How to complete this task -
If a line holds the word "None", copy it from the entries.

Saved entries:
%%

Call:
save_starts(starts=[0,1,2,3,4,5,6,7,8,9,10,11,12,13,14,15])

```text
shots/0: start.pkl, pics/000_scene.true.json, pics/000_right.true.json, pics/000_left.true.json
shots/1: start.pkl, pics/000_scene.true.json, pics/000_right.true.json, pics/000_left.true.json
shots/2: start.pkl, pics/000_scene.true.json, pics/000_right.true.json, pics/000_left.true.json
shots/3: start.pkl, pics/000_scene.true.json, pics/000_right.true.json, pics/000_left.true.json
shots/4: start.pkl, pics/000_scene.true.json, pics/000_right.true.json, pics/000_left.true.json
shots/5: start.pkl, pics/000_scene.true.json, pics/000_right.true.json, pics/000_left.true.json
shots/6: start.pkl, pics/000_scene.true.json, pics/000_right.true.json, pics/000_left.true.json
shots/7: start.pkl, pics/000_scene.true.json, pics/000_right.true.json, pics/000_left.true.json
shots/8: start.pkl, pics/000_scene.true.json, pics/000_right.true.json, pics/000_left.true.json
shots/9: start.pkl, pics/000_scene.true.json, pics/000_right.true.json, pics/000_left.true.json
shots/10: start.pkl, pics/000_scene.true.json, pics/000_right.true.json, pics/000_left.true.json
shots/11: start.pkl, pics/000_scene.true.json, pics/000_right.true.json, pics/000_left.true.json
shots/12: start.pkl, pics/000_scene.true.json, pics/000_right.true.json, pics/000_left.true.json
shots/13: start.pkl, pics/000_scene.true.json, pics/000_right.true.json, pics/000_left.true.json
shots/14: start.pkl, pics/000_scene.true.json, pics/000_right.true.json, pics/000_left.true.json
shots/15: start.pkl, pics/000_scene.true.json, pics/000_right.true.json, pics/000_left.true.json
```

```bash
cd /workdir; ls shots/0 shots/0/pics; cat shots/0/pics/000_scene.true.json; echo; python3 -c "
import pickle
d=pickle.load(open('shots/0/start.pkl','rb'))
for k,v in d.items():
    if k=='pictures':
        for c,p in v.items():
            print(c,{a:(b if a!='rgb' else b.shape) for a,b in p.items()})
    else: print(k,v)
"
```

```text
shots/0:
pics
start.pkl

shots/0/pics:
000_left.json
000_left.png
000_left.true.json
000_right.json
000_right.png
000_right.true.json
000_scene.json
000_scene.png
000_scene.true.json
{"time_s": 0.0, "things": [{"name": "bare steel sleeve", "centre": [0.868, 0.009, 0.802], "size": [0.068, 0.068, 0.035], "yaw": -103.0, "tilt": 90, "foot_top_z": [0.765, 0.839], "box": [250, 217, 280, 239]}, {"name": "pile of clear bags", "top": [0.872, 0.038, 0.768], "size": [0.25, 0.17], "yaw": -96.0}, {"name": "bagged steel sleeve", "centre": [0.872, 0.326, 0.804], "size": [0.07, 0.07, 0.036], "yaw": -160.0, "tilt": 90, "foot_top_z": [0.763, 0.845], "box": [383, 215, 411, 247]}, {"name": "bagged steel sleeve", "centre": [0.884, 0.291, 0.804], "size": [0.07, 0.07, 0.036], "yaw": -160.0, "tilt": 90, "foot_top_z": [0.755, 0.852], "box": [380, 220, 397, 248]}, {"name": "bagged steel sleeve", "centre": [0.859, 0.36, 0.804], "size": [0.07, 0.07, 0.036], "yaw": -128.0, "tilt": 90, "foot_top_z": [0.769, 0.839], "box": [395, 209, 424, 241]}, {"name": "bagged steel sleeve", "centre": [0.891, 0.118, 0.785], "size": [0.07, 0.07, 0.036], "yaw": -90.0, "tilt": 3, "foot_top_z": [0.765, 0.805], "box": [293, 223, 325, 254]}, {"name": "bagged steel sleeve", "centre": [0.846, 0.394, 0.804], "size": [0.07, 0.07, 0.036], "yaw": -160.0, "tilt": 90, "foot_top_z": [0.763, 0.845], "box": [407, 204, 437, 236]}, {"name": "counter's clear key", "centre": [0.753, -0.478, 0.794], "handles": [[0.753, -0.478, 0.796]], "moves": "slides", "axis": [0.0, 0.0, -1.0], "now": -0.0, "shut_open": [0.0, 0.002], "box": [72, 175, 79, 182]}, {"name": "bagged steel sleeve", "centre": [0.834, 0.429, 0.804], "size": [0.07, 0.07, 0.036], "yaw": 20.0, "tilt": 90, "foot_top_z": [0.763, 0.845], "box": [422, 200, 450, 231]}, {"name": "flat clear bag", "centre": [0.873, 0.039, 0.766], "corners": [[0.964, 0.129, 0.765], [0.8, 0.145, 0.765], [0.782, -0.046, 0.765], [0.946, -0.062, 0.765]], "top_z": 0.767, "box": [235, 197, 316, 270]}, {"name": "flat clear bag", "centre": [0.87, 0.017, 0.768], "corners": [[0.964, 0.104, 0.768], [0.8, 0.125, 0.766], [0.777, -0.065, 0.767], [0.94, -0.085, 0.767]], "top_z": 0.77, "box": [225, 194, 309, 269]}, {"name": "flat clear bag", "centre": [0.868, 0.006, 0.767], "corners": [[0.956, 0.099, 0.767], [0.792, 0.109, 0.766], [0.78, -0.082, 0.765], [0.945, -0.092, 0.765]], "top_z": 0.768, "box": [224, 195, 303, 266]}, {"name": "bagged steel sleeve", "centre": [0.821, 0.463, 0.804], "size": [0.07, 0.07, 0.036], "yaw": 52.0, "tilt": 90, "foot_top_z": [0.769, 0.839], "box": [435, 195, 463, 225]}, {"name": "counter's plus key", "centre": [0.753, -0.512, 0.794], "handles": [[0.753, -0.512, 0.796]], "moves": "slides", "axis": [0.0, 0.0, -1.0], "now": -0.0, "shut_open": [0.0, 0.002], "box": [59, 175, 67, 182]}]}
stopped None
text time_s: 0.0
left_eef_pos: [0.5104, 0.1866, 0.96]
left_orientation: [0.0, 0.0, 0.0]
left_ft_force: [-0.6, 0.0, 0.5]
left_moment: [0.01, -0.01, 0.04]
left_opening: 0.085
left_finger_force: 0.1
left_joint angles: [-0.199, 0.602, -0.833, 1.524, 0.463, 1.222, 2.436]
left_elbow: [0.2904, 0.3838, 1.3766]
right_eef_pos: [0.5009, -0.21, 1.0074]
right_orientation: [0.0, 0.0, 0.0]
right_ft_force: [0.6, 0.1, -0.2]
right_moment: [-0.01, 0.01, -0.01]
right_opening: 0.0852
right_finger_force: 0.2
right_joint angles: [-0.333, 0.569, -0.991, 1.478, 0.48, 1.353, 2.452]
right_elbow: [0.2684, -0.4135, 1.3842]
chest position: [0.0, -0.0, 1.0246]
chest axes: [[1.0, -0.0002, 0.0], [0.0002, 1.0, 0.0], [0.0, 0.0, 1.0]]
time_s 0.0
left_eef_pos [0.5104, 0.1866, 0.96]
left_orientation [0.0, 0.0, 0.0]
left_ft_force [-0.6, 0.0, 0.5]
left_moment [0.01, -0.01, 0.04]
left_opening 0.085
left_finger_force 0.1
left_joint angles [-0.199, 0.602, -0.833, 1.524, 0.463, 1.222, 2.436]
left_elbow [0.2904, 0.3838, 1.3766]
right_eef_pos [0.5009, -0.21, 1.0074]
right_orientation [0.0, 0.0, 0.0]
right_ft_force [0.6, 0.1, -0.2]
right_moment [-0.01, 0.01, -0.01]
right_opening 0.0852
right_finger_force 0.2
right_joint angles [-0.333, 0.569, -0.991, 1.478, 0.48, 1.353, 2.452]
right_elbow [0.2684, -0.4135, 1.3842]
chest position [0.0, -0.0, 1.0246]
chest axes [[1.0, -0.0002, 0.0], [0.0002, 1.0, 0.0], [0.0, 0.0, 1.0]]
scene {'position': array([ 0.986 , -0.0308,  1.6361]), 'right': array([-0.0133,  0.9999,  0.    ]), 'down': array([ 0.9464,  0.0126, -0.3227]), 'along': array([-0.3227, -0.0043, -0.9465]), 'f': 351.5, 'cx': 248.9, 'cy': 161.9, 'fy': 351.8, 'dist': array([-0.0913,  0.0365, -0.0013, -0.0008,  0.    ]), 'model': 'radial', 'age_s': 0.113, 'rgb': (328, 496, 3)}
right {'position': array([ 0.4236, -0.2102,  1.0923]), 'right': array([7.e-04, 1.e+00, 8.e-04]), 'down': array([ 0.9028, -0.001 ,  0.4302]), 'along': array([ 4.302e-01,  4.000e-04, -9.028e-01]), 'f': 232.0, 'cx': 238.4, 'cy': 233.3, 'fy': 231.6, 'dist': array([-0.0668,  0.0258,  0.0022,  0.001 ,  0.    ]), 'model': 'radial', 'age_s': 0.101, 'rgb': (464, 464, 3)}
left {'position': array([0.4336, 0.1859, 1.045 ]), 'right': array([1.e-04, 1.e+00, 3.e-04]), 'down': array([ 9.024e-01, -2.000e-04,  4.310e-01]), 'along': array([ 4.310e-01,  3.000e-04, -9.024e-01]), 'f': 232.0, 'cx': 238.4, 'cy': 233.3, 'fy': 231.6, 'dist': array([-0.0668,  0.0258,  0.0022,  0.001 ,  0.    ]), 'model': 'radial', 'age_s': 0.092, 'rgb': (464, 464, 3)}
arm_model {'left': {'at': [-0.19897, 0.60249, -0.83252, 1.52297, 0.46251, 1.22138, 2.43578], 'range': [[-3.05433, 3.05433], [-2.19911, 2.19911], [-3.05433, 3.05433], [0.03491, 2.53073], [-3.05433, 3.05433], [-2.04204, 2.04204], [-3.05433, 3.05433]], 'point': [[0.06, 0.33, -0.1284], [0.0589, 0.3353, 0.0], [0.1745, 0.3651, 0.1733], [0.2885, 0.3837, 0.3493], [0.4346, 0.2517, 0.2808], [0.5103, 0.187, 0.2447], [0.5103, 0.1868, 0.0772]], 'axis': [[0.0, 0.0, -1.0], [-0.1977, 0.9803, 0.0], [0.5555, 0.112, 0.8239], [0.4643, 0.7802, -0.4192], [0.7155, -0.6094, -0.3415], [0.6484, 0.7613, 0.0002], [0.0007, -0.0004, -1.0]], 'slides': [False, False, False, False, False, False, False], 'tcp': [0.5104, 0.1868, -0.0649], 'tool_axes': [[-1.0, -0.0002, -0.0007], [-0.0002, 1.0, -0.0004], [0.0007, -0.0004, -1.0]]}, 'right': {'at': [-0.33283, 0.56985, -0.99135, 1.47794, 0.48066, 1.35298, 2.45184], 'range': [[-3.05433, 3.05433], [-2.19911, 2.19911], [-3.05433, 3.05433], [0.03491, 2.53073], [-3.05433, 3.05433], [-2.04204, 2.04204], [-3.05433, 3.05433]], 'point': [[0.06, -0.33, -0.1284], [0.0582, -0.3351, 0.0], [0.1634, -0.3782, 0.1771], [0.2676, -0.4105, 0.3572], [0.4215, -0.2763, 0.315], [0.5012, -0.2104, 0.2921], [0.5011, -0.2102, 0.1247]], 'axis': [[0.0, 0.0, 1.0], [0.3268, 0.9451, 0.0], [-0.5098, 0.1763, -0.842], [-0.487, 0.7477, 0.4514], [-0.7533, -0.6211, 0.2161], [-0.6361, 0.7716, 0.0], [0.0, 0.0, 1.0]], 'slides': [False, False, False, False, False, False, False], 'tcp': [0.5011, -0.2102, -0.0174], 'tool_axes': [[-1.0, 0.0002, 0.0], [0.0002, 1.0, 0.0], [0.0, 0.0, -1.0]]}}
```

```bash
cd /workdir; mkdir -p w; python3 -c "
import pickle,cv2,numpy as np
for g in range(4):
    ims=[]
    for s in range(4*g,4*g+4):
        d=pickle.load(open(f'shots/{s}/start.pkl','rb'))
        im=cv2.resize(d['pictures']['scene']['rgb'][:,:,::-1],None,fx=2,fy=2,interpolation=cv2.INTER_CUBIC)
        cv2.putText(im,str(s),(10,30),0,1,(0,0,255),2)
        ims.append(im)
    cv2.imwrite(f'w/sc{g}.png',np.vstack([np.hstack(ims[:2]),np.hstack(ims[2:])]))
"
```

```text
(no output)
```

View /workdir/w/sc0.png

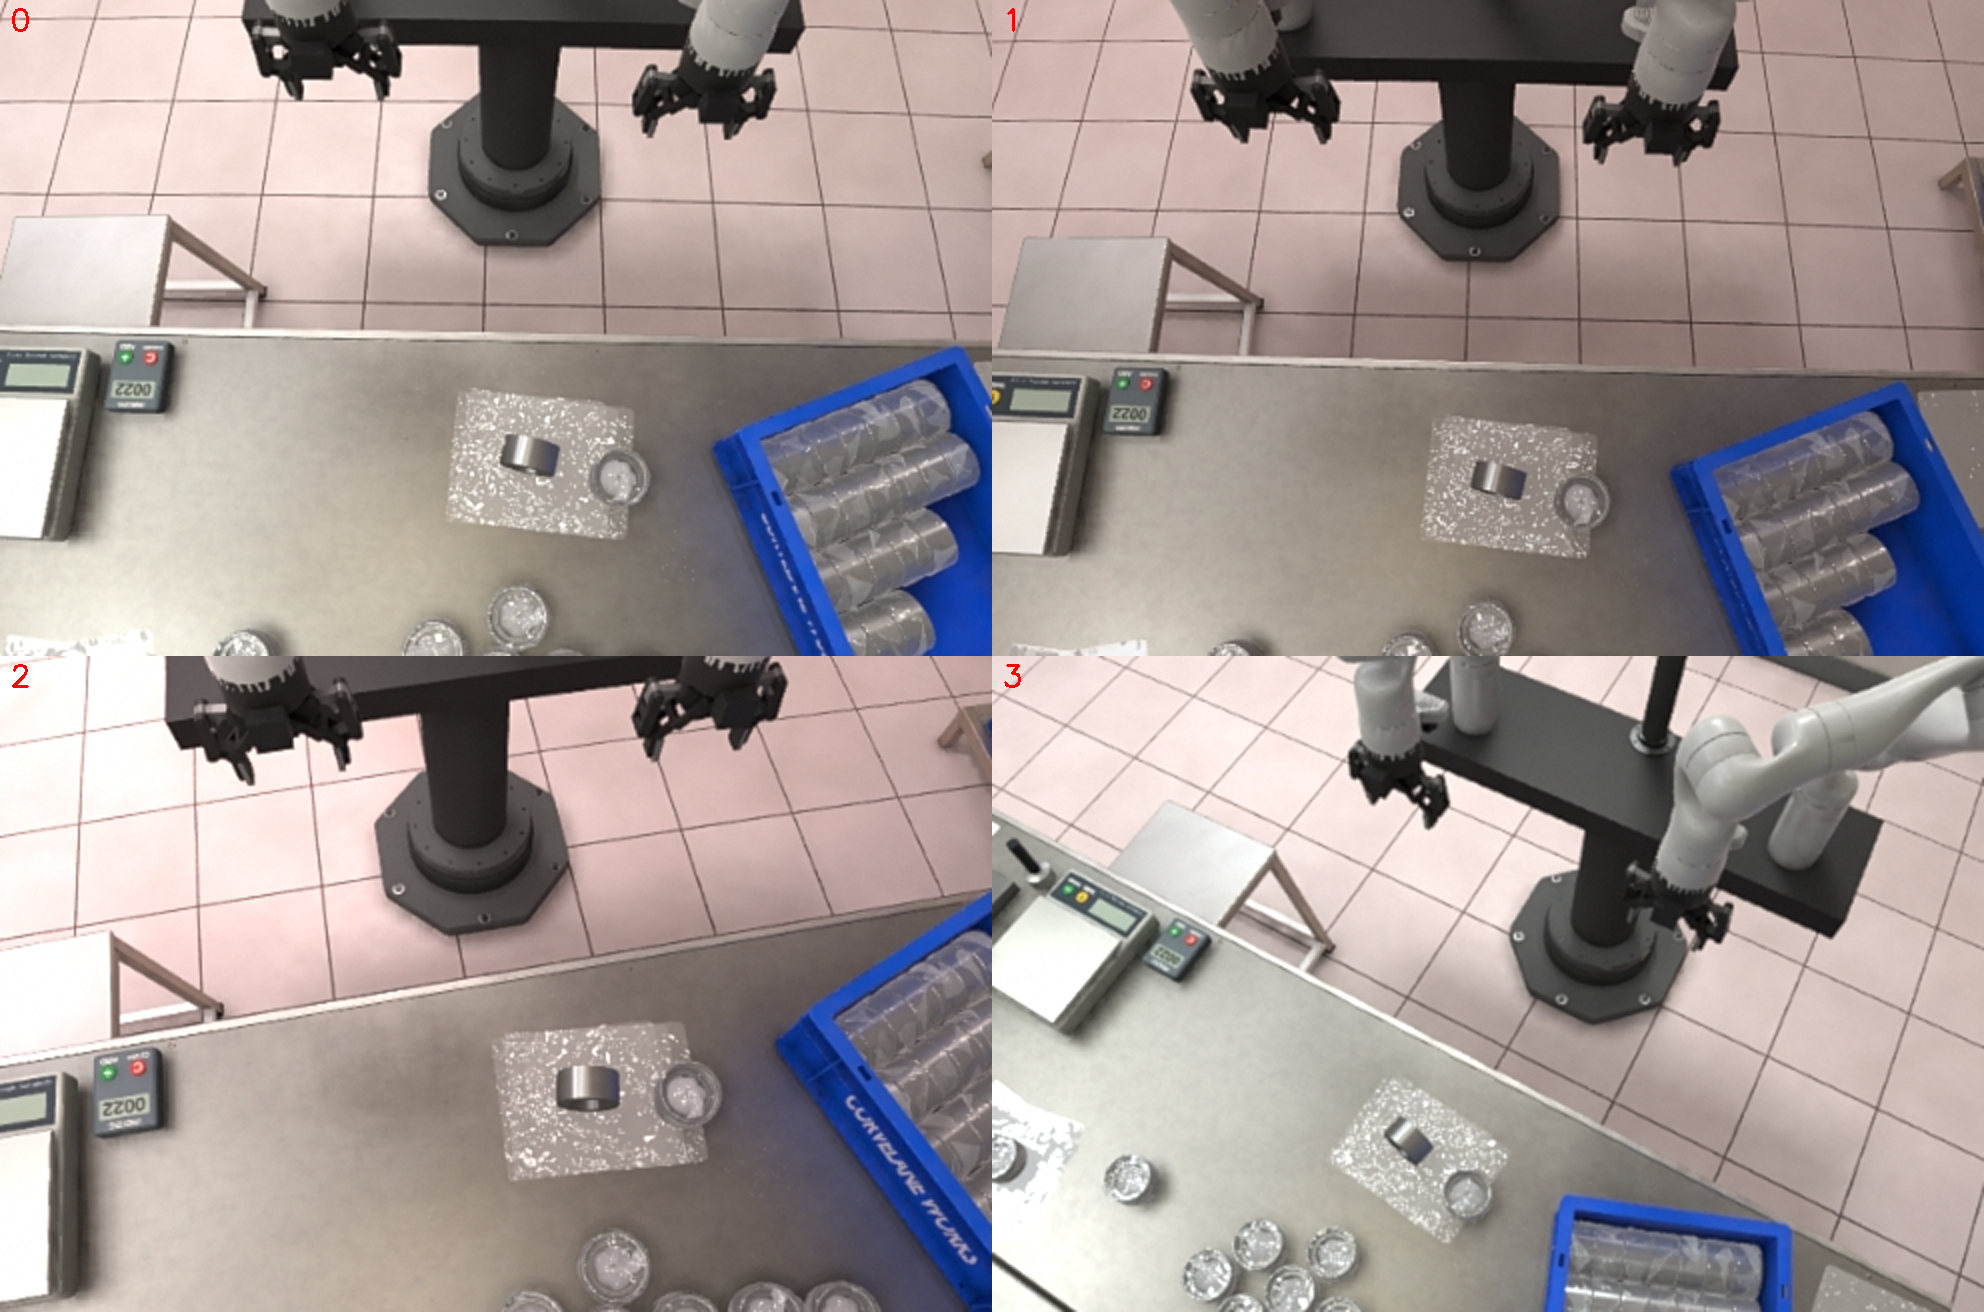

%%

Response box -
stopped None
        im=cv2.resize(d['pictures']['scene']['rgb'][:,:,::-1],None,fx=2,fy=2,interpolation=cv2.INTER_CUBIC)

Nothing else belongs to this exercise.